Reduced diabetes in btk-deficient nonobese diabetic mice and restoration of diabetes with provision of an anti-insulin IgH chain transgene

Peggy L. Kendall, Daniel J. Moore, Chrys Hulbert, Kristen L. Hoek, Wasif N. Khan, James W. Thomas

Research output: Contribution to journalArticle

23 Scopus citations

Abstract

Type 1 diabetes results from T cell-mediated destruction of insulin-producing β cells. Although elimination of B lymphocytes has proven successful at preventing disease, modulation of B cell function as a means to prevent type 1 diabetes has not been investigated. The development, fate, and function of B lymphocytes depend upon BCR signaling, which is mediated in part by Bruton's tyrosine kinase (BTK). When introduced into NOD mice, btk deficiency only modestly reduces B cell numbers, but dramatically protects against diabetes.

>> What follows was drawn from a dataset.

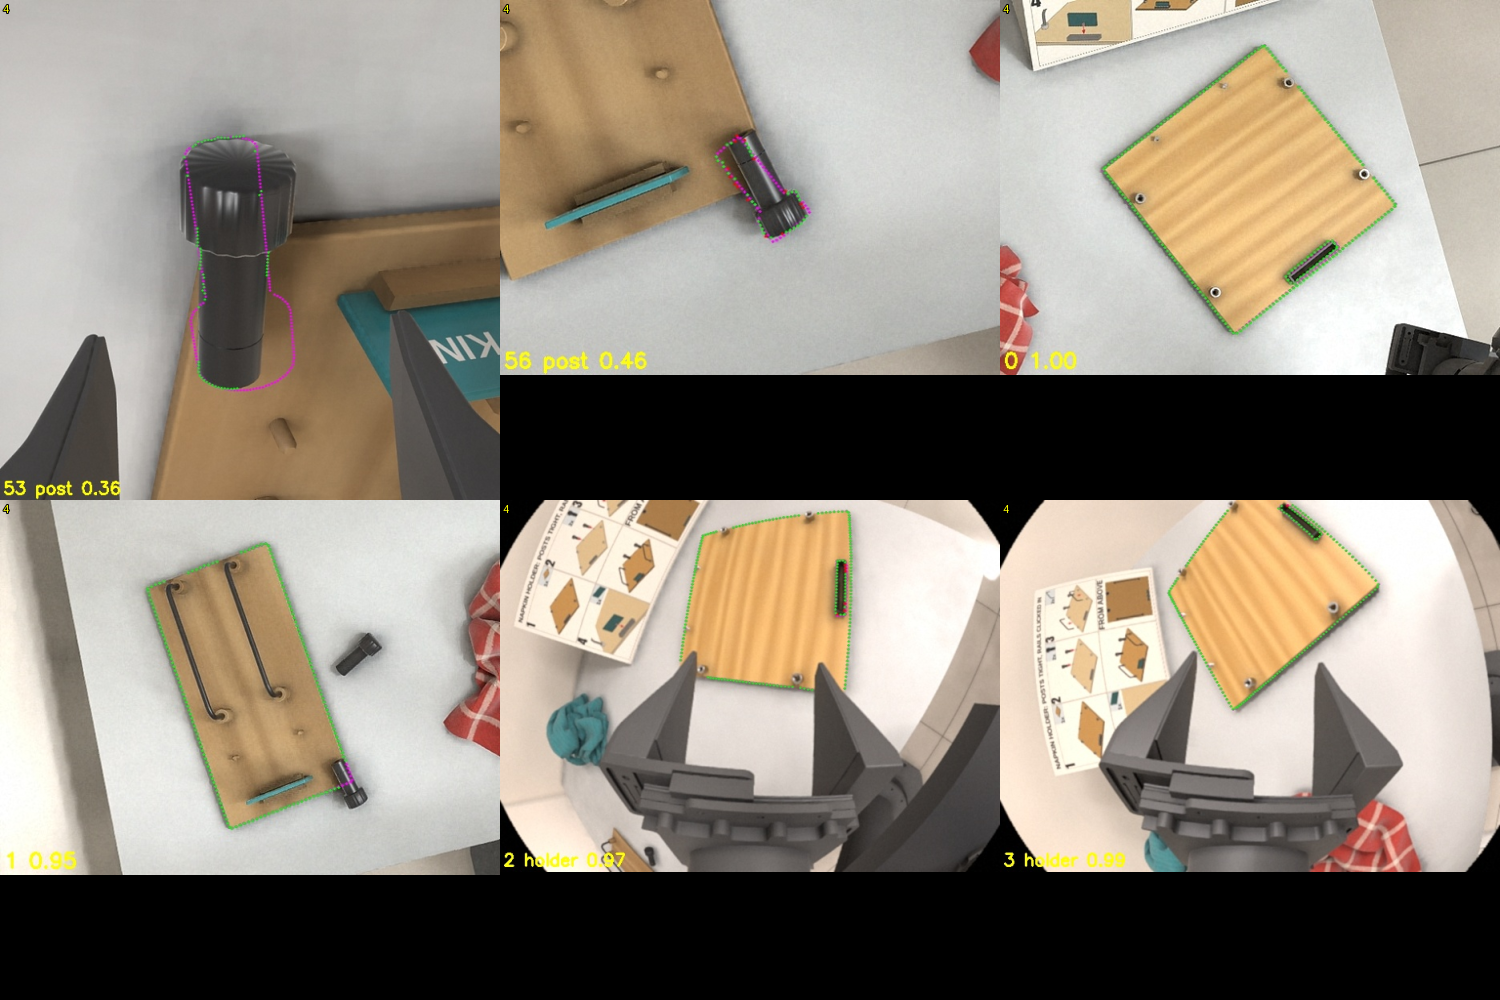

In NOD, btk deficiency mirrors changes in B cell subsets seen in other strains, but also improves B cell-related tolerance, as indicated by failure to generate insulin autoantibodies. Introduction of an antiinsulin BCR H chain transgene restores diabetes in btk-deficient NOD mice, indicating that btk-deficient B cells are functionally capable of promoting autoimmune diabetes if they have a critical autoimmune specificity. This suggests that the disease-protective effect of btk deficiency may reflect a lack of autoreactive specificities in the B cell repertoire. Thus, signaling via BTK can be modulated to improve B cell tolerance, and prevent T cell-mediated autoimmune diabetes.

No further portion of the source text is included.